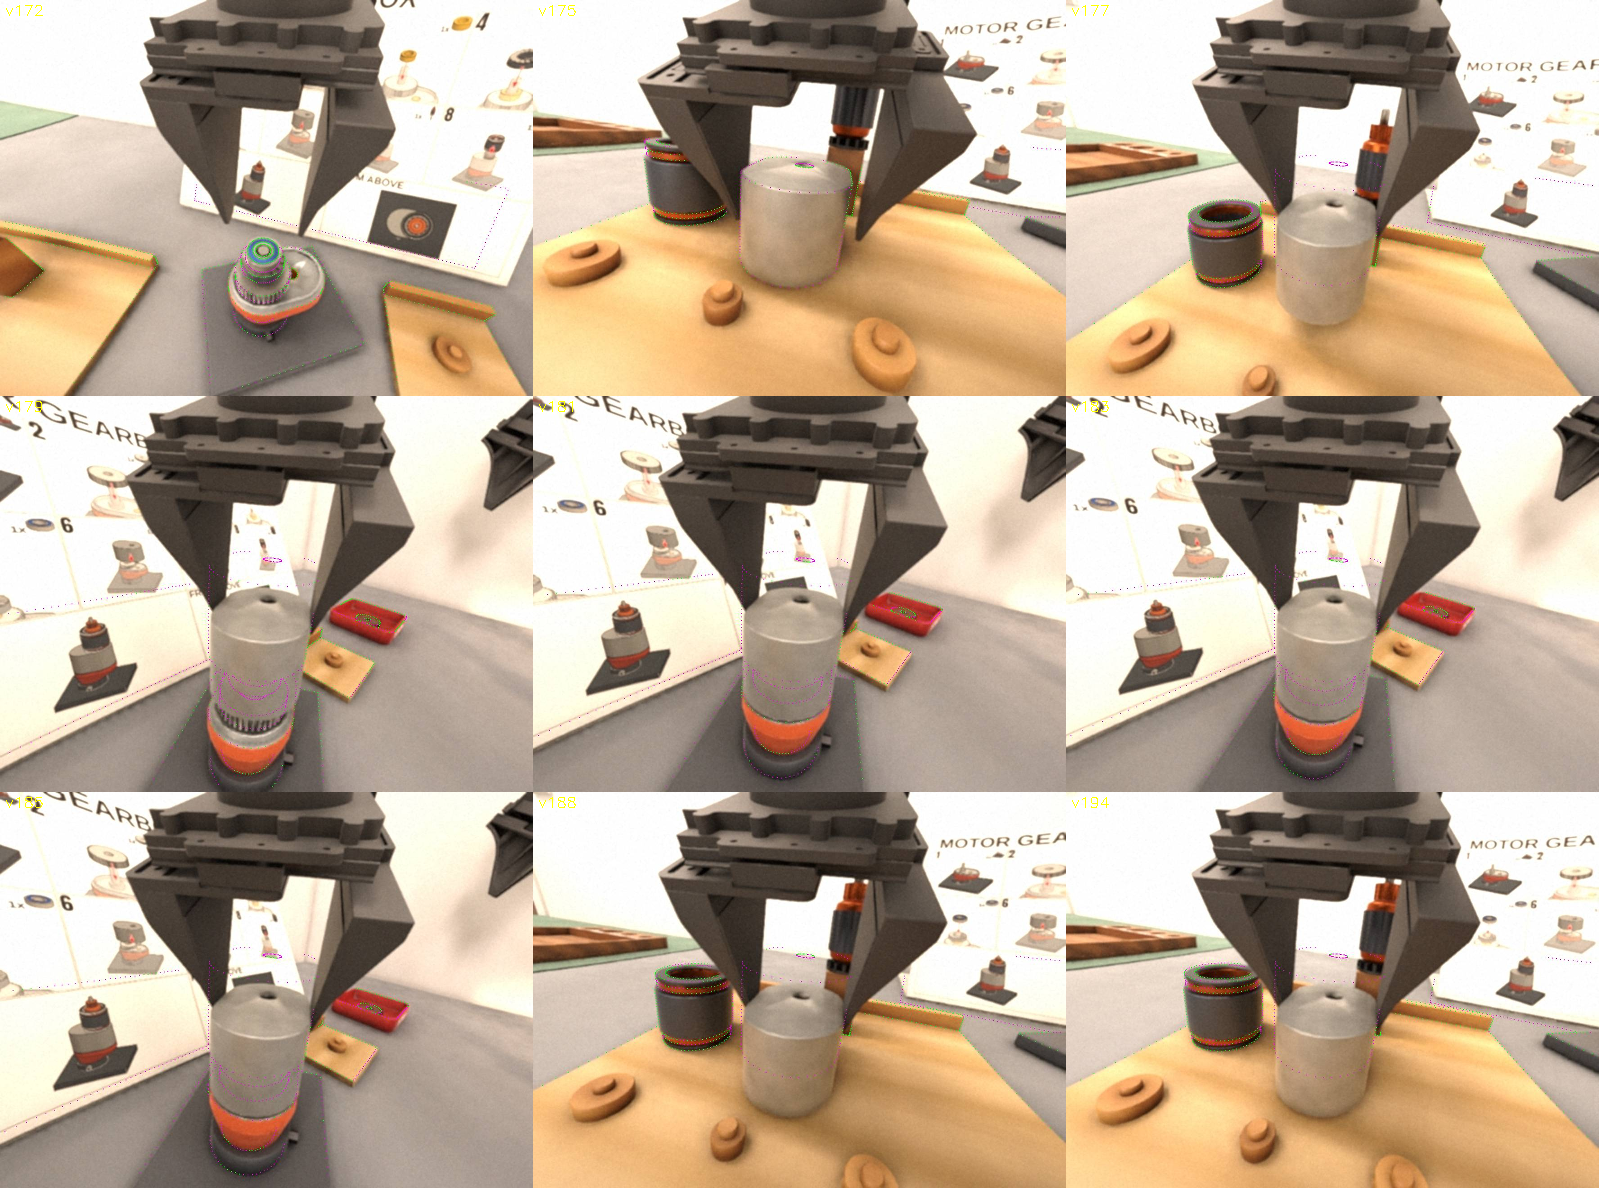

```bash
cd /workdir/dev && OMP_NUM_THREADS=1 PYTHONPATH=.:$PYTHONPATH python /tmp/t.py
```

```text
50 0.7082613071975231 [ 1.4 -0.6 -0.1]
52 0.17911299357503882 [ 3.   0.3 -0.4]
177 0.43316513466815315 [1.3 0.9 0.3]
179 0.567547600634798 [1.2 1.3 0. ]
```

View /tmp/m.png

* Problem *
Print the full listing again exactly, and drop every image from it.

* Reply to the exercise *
```bash
cd /workdir/dev && OMP_NUM_THREADS=1 PYTHONPATH=.:$PYTHONPATH python /tmp/t.py
```

```text
50 0.7082613071975231 [ 1.4 -0.6 -0.1]
52 0.17911299357503882 [ 3.   0.3 -0.4]
177 0.43316513466815315 [1.3 0.9 0.3]
179 0.567547600634798 [1.2 1.3 0. ]
```

View /tmp/m.png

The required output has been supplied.